Who Pays Corporate Income Taxes?


It’s fairly easy to examine tax returns and figure out the share of personal income taxes paid by various groups. But what about the corporate income tax. Who pays that?

One way or another, people ultimately end up paying corporate taxes. Corporate shareholders pay much of it in the form of lower profits and dividends, but not all. So who else? Bruce Bartlett summarizes some new reasearch on this:

Companies may try to raise prices to compensate for the corporate income tax, thus shifting some of the burden onto consumers.

Most economists don’t believe that much, if any, of the corporate tax is shifted onto consumers this way, because corporations face competition from noncorporate businesses, such as sole proprietorships and partnerships, and from businesses based in countries with higher or lower corporate taxes. Competition sets prices for goods and services without regard to the corporate tax rate.

While economists still believe that the bulk of corporate income taxes is paid by the owners of capital, in recent years they have come to believe that workers ultimately pay much of the tax in the form of lower wages. This results from lower capital investment due to a higher cost of capital, which reduces productivity and hence wages, and because capital investment moves to other countries where corporate income taxes are lower.

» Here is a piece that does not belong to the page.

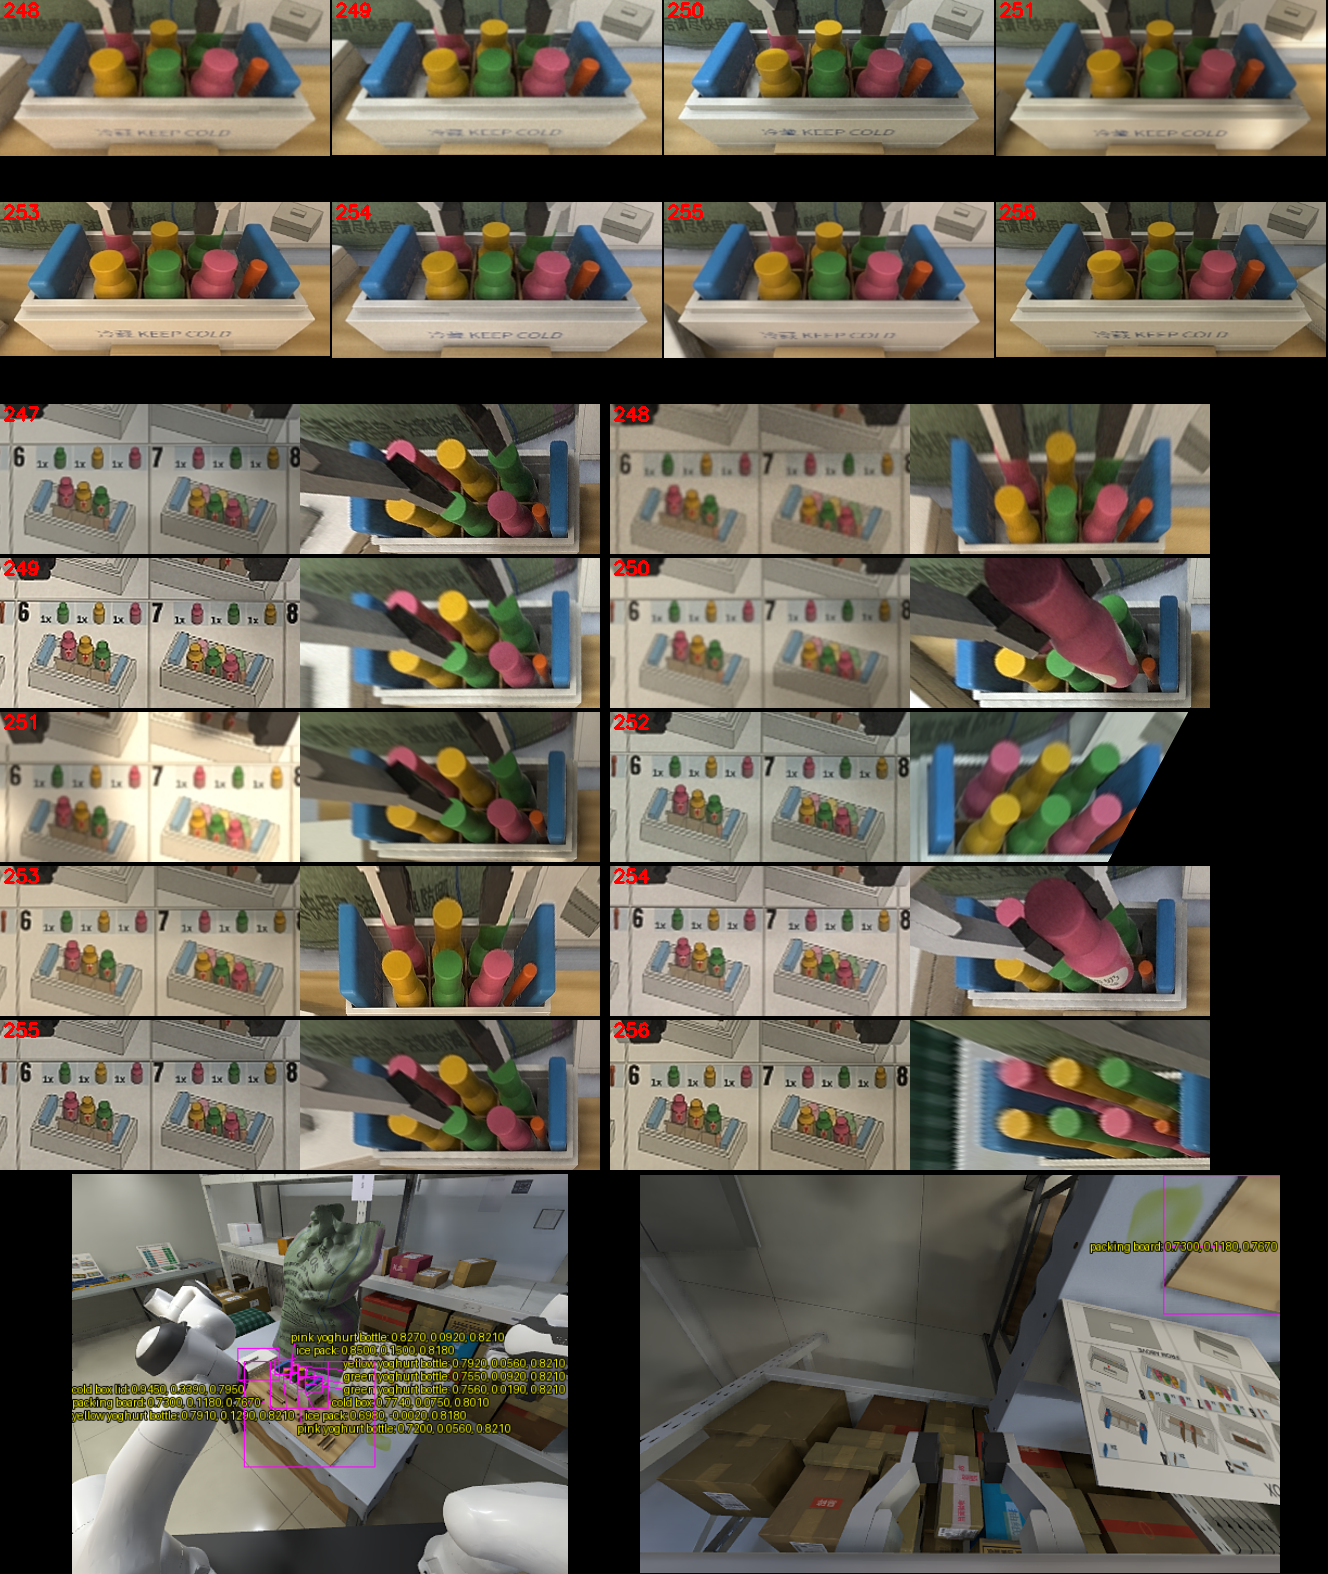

So when you take all this into account, what’s the distribution of corporate income taxes? The Joint Committee on Taxation took a crack at estimating this and came up with the following table:

The numbers in this table represent the total amount of taxes paid by various income groups, in millions. The lowest income group, for example, pays an aggregate of $5.5 billion if you don’t count corporate taxes, and $6.5 billion if you do. Thus, corporate taxes increase their federal tax burden by 17.8 percent. Other groups see similar kinds of increases.

Bartlett suggests that this might make a bipartisan deal on corporate taxes more likely. “Politically, it is now easier to show that a cut in the corporate tax rate will have benefits that are broadly shared.” That might be true if these estimates are confirmed by other groups. But it would still depend a lot on what kind of tax replaced the lost revenue.